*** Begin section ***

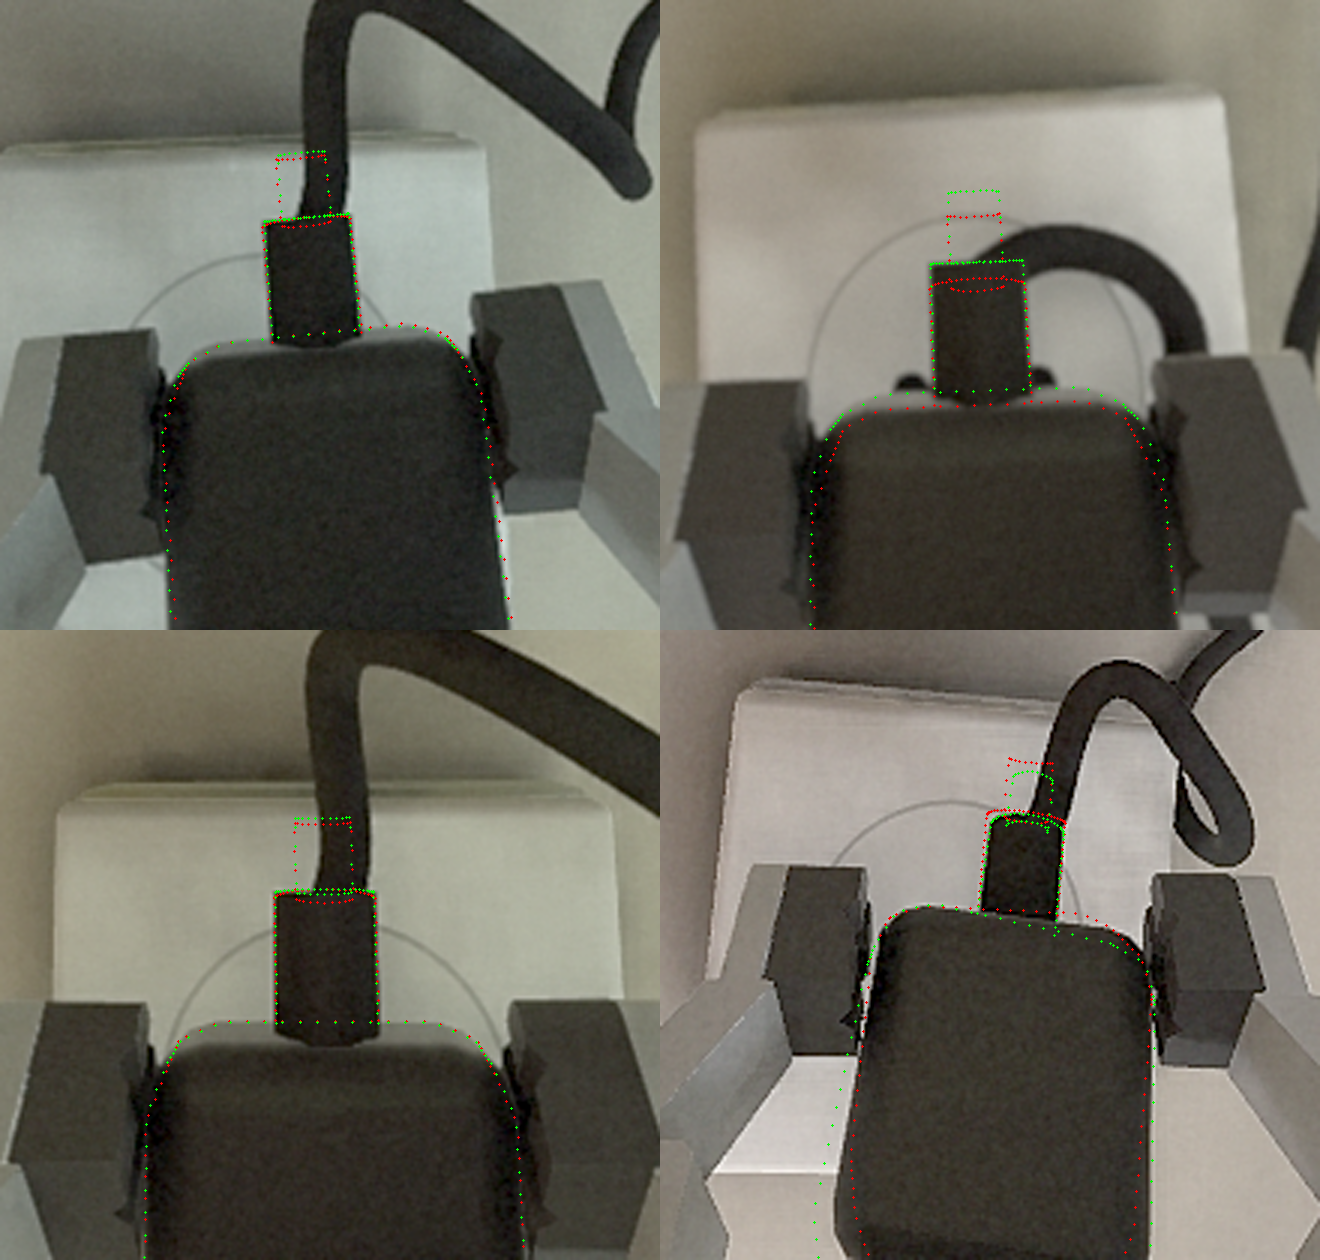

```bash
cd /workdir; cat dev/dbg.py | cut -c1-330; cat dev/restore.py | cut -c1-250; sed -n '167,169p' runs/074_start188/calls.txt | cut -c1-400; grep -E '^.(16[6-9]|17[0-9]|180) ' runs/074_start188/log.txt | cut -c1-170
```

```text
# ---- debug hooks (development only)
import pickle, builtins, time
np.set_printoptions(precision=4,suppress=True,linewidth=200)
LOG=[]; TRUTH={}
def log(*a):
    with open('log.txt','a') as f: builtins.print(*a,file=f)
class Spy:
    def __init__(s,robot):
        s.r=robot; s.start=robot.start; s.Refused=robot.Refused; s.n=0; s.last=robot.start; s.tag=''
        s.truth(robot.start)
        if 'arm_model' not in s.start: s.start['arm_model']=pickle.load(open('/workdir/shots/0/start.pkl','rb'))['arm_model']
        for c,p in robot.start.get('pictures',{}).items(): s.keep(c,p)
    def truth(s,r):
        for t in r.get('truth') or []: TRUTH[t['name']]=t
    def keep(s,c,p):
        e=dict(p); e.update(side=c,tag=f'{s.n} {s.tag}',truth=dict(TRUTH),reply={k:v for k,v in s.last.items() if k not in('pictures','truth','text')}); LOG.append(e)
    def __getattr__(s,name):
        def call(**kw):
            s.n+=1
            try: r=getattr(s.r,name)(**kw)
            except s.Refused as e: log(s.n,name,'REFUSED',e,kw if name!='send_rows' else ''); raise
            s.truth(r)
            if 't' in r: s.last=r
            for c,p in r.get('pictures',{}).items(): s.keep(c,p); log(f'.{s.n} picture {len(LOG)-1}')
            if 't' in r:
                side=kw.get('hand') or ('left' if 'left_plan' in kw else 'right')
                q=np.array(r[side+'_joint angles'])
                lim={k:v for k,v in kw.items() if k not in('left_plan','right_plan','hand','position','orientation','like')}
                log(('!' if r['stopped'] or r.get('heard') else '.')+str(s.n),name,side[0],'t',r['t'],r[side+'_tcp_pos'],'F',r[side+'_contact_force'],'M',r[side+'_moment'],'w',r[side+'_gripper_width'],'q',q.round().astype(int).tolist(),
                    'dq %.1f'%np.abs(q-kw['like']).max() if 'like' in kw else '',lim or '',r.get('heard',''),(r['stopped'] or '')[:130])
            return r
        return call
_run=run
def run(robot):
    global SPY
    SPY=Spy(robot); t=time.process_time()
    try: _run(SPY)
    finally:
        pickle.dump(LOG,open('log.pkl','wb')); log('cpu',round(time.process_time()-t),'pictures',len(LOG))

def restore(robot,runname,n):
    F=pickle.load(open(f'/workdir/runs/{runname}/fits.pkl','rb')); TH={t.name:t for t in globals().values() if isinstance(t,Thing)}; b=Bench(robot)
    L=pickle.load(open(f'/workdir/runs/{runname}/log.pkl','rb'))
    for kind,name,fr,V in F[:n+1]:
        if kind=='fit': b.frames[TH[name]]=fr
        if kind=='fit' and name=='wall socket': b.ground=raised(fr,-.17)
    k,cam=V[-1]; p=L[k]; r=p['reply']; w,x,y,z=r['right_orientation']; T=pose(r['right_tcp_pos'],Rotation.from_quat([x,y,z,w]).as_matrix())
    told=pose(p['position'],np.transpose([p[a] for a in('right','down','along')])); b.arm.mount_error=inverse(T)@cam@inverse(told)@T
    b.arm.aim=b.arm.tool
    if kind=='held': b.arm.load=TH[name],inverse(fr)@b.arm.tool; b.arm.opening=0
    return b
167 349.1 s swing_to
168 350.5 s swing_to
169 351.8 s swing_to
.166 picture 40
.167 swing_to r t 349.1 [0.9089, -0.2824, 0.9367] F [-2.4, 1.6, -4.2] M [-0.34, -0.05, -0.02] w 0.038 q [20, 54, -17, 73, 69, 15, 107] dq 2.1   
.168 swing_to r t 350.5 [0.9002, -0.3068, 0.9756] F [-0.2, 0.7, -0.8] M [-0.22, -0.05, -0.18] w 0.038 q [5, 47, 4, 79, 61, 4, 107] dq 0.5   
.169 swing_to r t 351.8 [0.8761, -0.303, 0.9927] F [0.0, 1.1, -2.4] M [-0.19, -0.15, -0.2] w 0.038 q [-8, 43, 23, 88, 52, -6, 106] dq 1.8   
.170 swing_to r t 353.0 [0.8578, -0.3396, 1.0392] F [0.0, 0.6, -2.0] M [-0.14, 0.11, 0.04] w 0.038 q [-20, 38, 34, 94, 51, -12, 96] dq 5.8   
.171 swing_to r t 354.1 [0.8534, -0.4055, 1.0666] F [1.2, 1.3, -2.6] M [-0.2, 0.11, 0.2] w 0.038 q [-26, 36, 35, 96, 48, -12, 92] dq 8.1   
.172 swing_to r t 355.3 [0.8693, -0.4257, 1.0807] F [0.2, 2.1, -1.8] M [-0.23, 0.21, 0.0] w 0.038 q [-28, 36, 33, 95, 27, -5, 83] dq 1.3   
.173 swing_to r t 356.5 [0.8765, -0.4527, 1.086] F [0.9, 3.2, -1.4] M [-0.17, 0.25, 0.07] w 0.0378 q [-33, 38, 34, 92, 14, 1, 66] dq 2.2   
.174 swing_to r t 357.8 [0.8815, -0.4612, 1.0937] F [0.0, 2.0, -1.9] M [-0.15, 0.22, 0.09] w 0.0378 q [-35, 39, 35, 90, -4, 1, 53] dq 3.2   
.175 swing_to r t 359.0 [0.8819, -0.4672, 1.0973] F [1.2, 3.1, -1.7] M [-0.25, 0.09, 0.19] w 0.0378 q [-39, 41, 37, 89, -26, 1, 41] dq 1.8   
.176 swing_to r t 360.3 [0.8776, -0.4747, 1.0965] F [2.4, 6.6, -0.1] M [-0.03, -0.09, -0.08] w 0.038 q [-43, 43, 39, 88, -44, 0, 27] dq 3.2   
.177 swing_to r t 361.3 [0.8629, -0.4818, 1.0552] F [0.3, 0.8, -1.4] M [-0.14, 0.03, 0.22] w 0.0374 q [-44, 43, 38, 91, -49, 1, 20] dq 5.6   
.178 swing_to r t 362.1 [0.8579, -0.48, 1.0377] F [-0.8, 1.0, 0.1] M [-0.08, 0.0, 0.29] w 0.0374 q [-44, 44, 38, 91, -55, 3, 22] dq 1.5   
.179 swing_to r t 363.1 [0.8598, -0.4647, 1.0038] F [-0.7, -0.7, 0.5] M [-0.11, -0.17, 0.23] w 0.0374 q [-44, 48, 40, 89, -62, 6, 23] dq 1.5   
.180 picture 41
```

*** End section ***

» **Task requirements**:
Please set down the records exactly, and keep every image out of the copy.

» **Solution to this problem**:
```bash
cd /workdir; cat dev/dbg.py | cut -c1-330; cat dev/restore.py | cut -c1-250; sed -n '167,169p' runs/074_start188/calls.txt | cut -c1-400; grep -E '^.(16[6-9]|17[0-9]|180) ' runs/074_start188/log.txt | cut -c1-170
```

```text
# ---- debug hooks (development only)
import pickle, builtins, time
np.set_printoptions(precision=4,suppress=True,linewidth=200)
LOG=[]; TRUTH={}
def log(*a):
    with open('log.txt','a') as f: builtins.print(*a,file=f)
class Spy:
    def __init__(s,robot):
        s.r=robot; s.start=robot.start; s.Refused=robot.Refused; s.n=0; s.last=robot.start; s.tag=''
        s.truth(robot.start)
        if 'arm_model' not in s.start: s.start['arm_model']=pickle.load(open('/workdir/shots/0/start.pkl','rb'))['arm_model']
        for c,p in robot.start.get('pictures',{}).items(): s.keep(c,p)
    def truth(s,r):
        for t in r.get('truth') or []: TRUTH[t['name']]=t
    def keep(s,c,p):
        e=dict(p); e.update(side=c,tag=f'{s.n} {s.tag}',truth=dict(TRUTH),reply={k:v for k,v in s.last.items() if k not in('pictures','truth','text')}); LOG.append(e)
    def __getattr__(s,name):
        def call(**kw):
            s.n+=1
            try: r=getattr(s.r,name)(**kw)
            except s.Refused as e: log(s.n,name,'REFUSED',e,kw if name!='send_rows' else ''); raise
            s.truth(r)
            if 't' in r: s.last=r
            for c,p in r.get('pictures',{}).items(): s.keep(c,p); log(f'.{s.n} picture {len(LOG)-1}')
            if 't' in r:
                side=kw.get('hand') or ('left' if 'left_plan' in kw else 'right')
                q=np.array(r[side+'_joint angles'])
                lim={k:v for k,v in kw.items() if k not in('left_plan','right_plan','hand','position','orientation','like')}
                log(('!' if r['stopped'] or r.get('heard') else '.')+str(s.n),name,side[0],'t',r['t'],r[side+'_tcp_pos'],'F',r[side+'_contact_force'],'M',r[side+'_moment'],'w',r[side+'_gripper_width'],'q',q.round().astype(int).tolist(),
                    'dq %.1f'%np.abs(q-kw['like']).max() if 'like' in kw else '',lim or '',r.get('heard',''),(r['stopped'] or '')[:130])
            return r
        return call
_run=run
def run(robot):
    global SPY
    SPY=Spy(robot); t=time.process_time()
    try: _run(SPY)
    finally:
        pickle.dump(LOG,open('log.pkl','wb')); log('cpu',round(time.process_time()-t),'pictures',len(LOG))

def restore(robot,runname,n):
    F=pickle.load(open(f'/workdir/runs/{runname}/fits.pkl','rb')); TH={t.name:t for t in globals().values() if isinstance(t,Thing)}; b=Bench(robot)
    L=pickle.load(open(f'/workdir/runs/{runname}/log.pkl','rb'))
    for kind,name,fr,V in F[:n+1]:
        if kind=='fit': b.frames[TH[name]]=fr
        if kind=='fit' and name=='wall socket': b.ground=raised(fr,-.17)
    k,cam=V[-1]; p=L[k]; r=p['reply']; w,x,y,z=r['right_orientation']; T=pose(r['right_tcp_pos'],Rotation.from_quat([x,y,z,w]).as_matrix())
    told=pose(p['position'],np.transpose([p[a] for a in('right','down','along')])); b.arm.mount_error=inverse(T)@cam@inverse(told)@T
    b.arm.aim=b.arm.tool
    if kind=='held': b.arm.load=TH[name],inverse(fr)@b.arm.tool; b.arm.opening=0
    return b
167 349.1 s swing_to
168 350.5 s swing_to
169 351.8 s swing_to
.166 picture 40
.167 swing_to r t 349.1 [0.9089, -0.2824, 0.9367] F [-2.4, 1.6, -4.2] M [-0.34, -0.05, -0.02] w 0.038 q [20, 54, -17, 73, 69, 15, 107] dq 2.1   
.168 swing_to r t 350.5 [0.9002, -0.3068, 0.9756] F [-0.2, 0.7, -0.8] M [-0.22, -0.05, -0.18] w 0.038 q [5, 47, 4, 79, 61, 4, 107] dq 0.5   
.169 swing_to r t 351.8 [0.8761, -0.303, 0.9927] F [0.0, 1.1, -2.4] M [-0.19, -0.15, -0.2] w 0.038 q [-8, 43, 23, 88, 52, -6, 106] dq 1.8   
.170 swing_to r t 353.0 [0.8578, -0.3396, 1.0392] F [0.0, 0.6, -2.0] M [-0.14, 0.11, 0.04] w 0.038 q [-20, 38, 34, 94, 51, -12, 96] dq 5.8   
.171 swing_to r t 354.1 [0.8534, -0.4055, 1.0666] F [1.2, 1.3, -2.6] M [-0.2, 0.11, 0.2] w 0.038 q [-26, 36, 35, 96, 48, -12, 92] dq 8.1   
.172 swing_to r t 355.3 [0.8693, -0.4257, 1.0807] F [0.2, 2.1, -1.8] M [-0.23, 0.21, 0.0] w 0.038 q [-28, 36, 33, 95, 27, -5, 83] dq 1.3   
.173 swing_to r t 356.5 [0.8765, -0.4527, 1.086] F [0.9, 3.2, -1.4] M [-0.17, 0.25, 0.07] w 0.0378 q [-33, 38, 34, 92, 14, 1, 66] dq 2.2   
.174 swing_to r t 357.8 [0.8815, -0.4612, 1.0937] F [0.0, 2.0, -1.9] M [-0.15, 0.22, 0.09] w 0.0378 q [-35, 39, 35, 90, -4, 1, 53] dq 3.2   
.175 swing_to r t 359.0 [0.8819, -0.4672, 1.0973] F [1.2, 3.1, -1.7] M [-0.25, 0.09, 0.19] w 0.0378 q [-39, 41, 37, 89, -26, 1, 41] dq 1.8   
.176 swing_to r t 360.3 [0.8776, -0.4747, 1.0965] F [2.4, 6.6, -0.1] M [-0.03, -0.09, -0.08] w 0.038 q [-43, 43, 39, 88, -44, 0, 27] dq 3.2   
.177 swing_to r t 361.3 [0.8629, -0.4818, 1.0552] F [0.3, 0.8, -1.4] M [-0.14, 0.03, 0.22] w 0.0374 q [-44, 43, 38, 91, -49, 1, 20] dq 5.6   
.178 swing_to r t 362.1 [0.8579, -0.48, 1.0377] F [-0.8, 1.0, 0.1] M [-0.08, 0.0, 0.29] w 0.0374 q [-44, 44, 38, 91, -55, 3, 22] dq 1.5   
.179 swing_to r t 363.1 [0.8598, -0.4647, 1.0038] F [-0.7, -0.7, 0.5] M [-0.11, -0.17, 0.23] w 0.0374 q [-44, 48, 40, 89, -62, 6, 23] dq 1.5   
.180 picture 41
```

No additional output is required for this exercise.